Create the file /etc/httpd/conf/extra/php-fpm.conf, with the following contents. Make sure to copy this exactly as-is; a common error is putting spaces around the pipe character, but this is not a shell command, and there can be no spaces:

DirectoryIndex index.php index.html
<FilesMatch \.php$>
    SetHandler "proxy:unix:/run/php-fpm/php-fpm.sock|fcgi://localhost/"
</FilesMatch>

Allow Apache to use FastCGI by editing /etc/httpd/conf/httpd.conf, and add the following to the end of the LoadModule list:

LoadModule proxy_module modules/mod_proxy.so
LoadModule proxy_fcgi_module modules/mod_proxy_fcgi.so

To allow using .php files on all websites hosted by Apache, edit /etc/httpd/conf/httpd.conf, and add this to the end.
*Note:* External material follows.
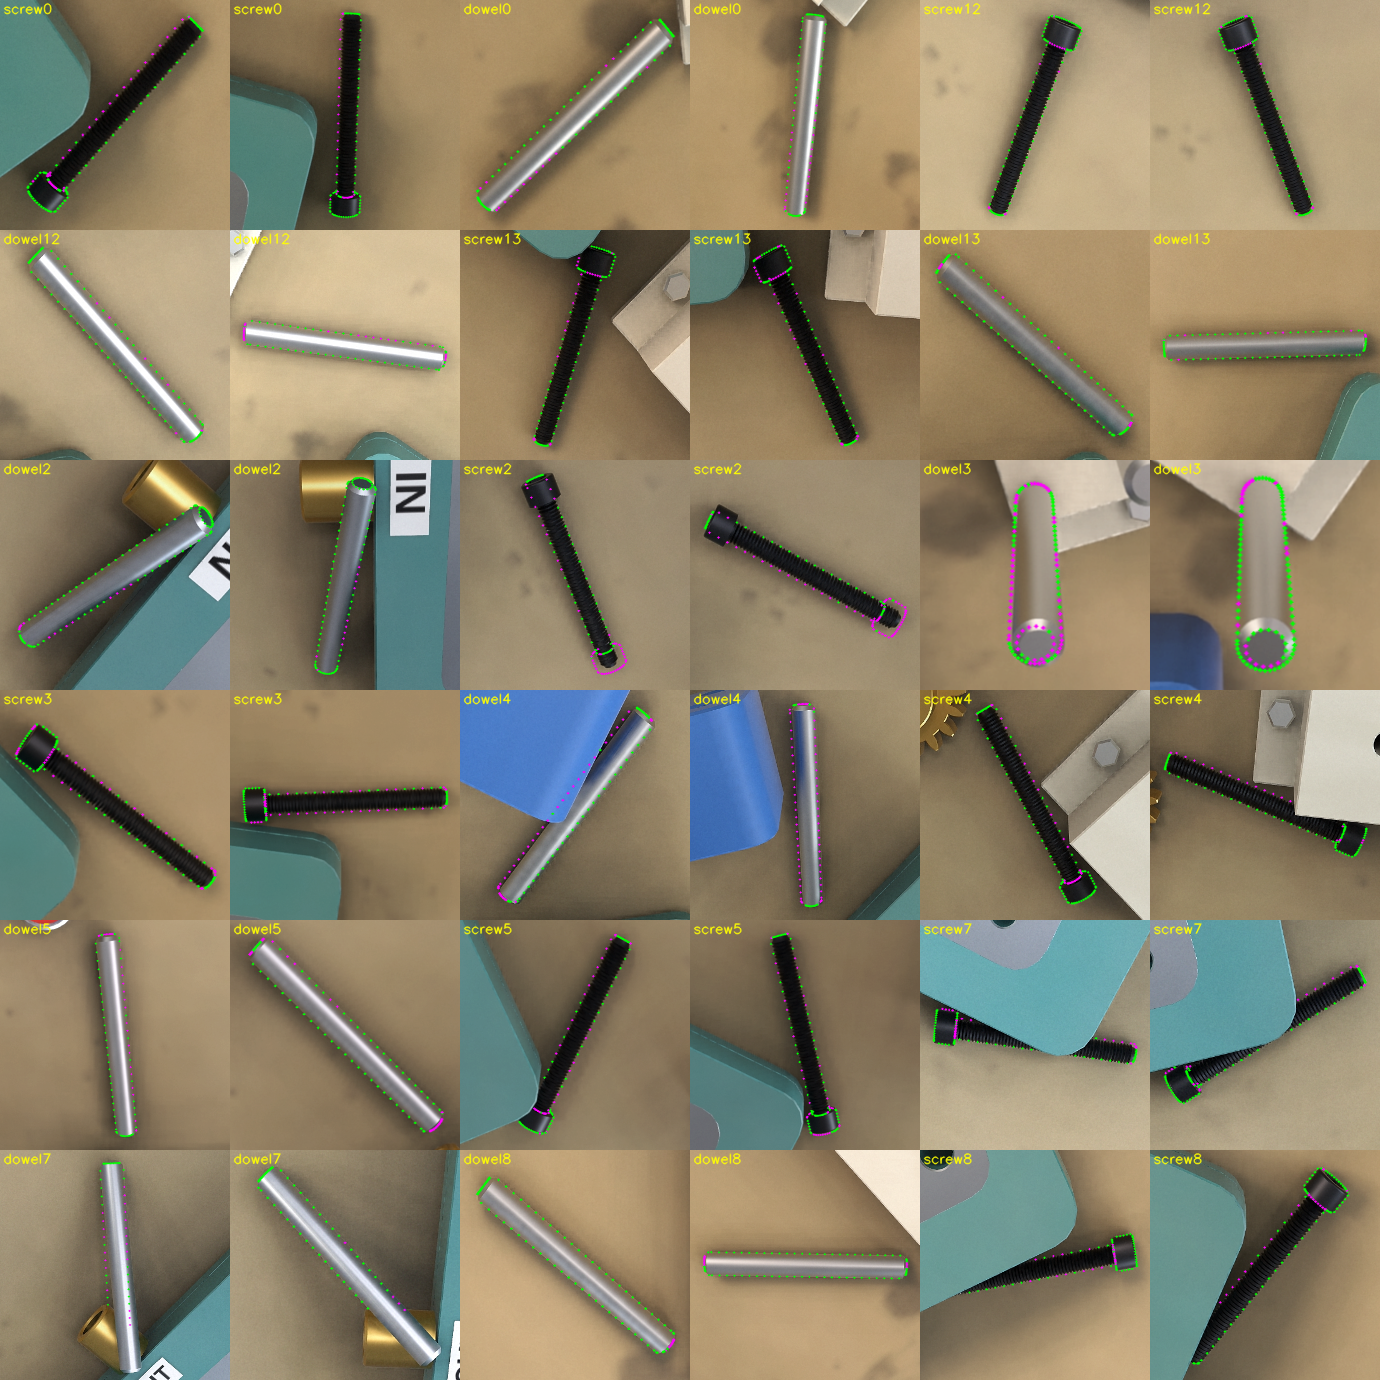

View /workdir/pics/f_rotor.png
If you’re running multiple host directories; for example, virtual hosts, or separate HTTP/HTTPS directories; and you want to only allow .php files on some of them, edit their configuration files. Within the VirtualHost block, add the following:

Include conf/extra/php-fpm.conf

Finally, restart Apache:

# systemctl restart httpd

For Nginx

Allow Nginx to use FastCGI for PHP by creating the file /etc/nginx/php.conf with the following contents:

# Correctly handle request like /test.php/foo/blah.php or /test.php/
fastcgi_split_path_info ^(.+?\.php)(/.*)$;

try_files $uri $document_root$fastcgi_script_name =404;

# Mitigate <nowiki>https://httpoxy.org/</nowiki> vulnerabilities
fastcgi_param HTTP_PROXY "";

fastcgi_pass unix:/run/php-fpm/php-fpm.sock;
fastcgi_index index.php;
fastcgi_param SCRIPT_FILENAME $document_root$fastcgi_script_name;
include fastcgi_params;

Allow Nginx to use FastCGI by editing /etc/nginx/nginx.conf, and to every server block you want to use PHP with, add the following. Alternatively, if you are using virtual hosts, edit each host’s configuration file:

location ~ \.php$ {
    root         /usr/share/nginx/html/;
    include      php.conf;
}

Restart Nginx:

# systemctl restart nginx

Test PHP

Within the appropriate directory, create test.php with the following contents:

<?php phpinfo(); ?>

In a web browser, visit http://YOUR-SERVER-WEB-ADDRESS-OR-IP/test.php, and you will see a webpage with your PHP version and configuration.

Remember to delete the test.php test file you just created.